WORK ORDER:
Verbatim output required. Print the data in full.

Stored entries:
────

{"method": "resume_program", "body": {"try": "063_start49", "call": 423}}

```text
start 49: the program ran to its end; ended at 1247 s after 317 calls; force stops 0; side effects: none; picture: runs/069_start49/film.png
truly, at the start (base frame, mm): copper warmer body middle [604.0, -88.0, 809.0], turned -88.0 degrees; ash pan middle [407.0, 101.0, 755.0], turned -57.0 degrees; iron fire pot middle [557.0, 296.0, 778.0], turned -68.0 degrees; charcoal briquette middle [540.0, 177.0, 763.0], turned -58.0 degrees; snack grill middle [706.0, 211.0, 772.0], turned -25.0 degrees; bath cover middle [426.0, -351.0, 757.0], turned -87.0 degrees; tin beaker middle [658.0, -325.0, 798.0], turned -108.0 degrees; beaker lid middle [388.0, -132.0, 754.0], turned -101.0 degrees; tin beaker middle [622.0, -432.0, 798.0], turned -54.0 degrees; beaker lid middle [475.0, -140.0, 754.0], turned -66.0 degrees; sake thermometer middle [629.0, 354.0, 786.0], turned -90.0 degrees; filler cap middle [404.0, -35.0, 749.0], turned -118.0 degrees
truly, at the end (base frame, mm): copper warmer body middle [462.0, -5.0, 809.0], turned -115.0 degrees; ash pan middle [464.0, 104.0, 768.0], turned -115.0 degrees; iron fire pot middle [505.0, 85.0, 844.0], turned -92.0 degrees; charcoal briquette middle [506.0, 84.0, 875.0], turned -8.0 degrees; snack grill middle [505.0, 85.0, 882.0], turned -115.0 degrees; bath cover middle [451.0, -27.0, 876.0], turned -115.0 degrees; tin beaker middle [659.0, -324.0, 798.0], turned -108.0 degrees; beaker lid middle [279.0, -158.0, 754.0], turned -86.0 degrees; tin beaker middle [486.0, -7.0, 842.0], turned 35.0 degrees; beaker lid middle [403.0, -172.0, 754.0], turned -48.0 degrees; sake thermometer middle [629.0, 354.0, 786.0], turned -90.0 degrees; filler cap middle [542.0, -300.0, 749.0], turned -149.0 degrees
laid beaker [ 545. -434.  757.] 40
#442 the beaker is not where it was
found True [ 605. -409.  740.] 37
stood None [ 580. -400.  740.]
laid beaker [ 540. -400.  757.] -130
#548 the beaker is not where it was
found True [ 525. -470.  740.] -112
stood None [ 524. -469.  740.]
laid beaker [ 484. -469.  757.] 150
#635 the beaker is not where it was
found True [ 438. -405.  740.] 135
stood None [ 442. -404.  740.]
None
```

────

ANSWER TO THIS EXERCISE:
{"method": "resume_program", "body": {"try": "063_start49", "call": 423}}

```text
start 49: the program ran to its end; ended at 1247 s after 317 calls; force stops 0; side effects: none; picture: runs/069_start49/film.png
truly, at the start (base frame, mm): copper warmer body middle [604.0, -88.0, 809.0], turned -88.0 degrees; ash pan middle [407.0, 101.0, 755.0], turned -57.0 degrees; iron fire pot middle [557.0, 296.0, 778.0], turned -68.0 degrees; charcoal briquette middle [540.0, 177.0, 763.0], turned -58.0 degrees; snack grill middle [706.0, 211.0, 772.0], turned -25.0 degrees; bath cover middle [426.0, -351.0, 757.0], turned -87.0 degrees; tin beaker middle [658.0, -325.0, 798.0], turned -108.0 degrees; beaker lid middle [388.0, -132.0, 754.0], turned -101.0 degrees; tin beaker middle [622.0, -432.0, 798.0], turned -54.0 degrees; beaker lid middle [475.0, -140.0, 754.0], turned -66.0 degrees; sake thermometer middle [629.0, 354.0, 786.0], turned -90.0 degrees; filler cap middle [404.0, -35.0, 749.0], turned -118.0 degrees
truly, at the end (base frame, mm): copper warmer body middle [462.0, -5.0, 809.0], turned -115.0 degrees; ash pan middle [464.0, 104.0, 768.0], turned -115.0 degrees; iron fire pot middle [505.0, 85.0, 844.0], turned -92.0 degrees; charcoal briquette middle [506.0, 84.0, 875.0], turned -8.0 degrees; snack grill middle [505.0, 85.0, 882.0], turned -115.0 degrees; bath cover middle [451.0, -27.0, 876.0], turned -115.0 degrees; tin beaker middle [659.0, -324.0, 798.0], turned -108.0 degrees; beaker lid middle [279.0, -158.0, 754.0], turned -86.0 degrees; tin beaker middle [486.0, -7.0, 842.0], turned 35.0 degrees; beaker lid middle [403.0, -172.0, 754.0], turned -48.0 degrees; sake thermometer middle [629.0, 354.0, 786.0], turned -90.0 degrees; filler cap middle [542.0, -300.0, 749.0], turned -149.0 degrees
laid beaker [ 545. -434.  757.] 40
#442 the beaker is not where it was
found True [ 605. -409.  740.] 37
stood None [ 580. -400.  740.]
laid beaker [ 540. -400.  757.] -130
#548 the beaker is not where it was
found True [ 525. -470.  740.] -112
stood None [ 524. -469.  740.]
laid beaker [ 484. -469.  757.] 150
#635 the beaker is not where it was
found True [ 438. -405.  740.] 135
stood None [ 442. -404.  740.]
None
```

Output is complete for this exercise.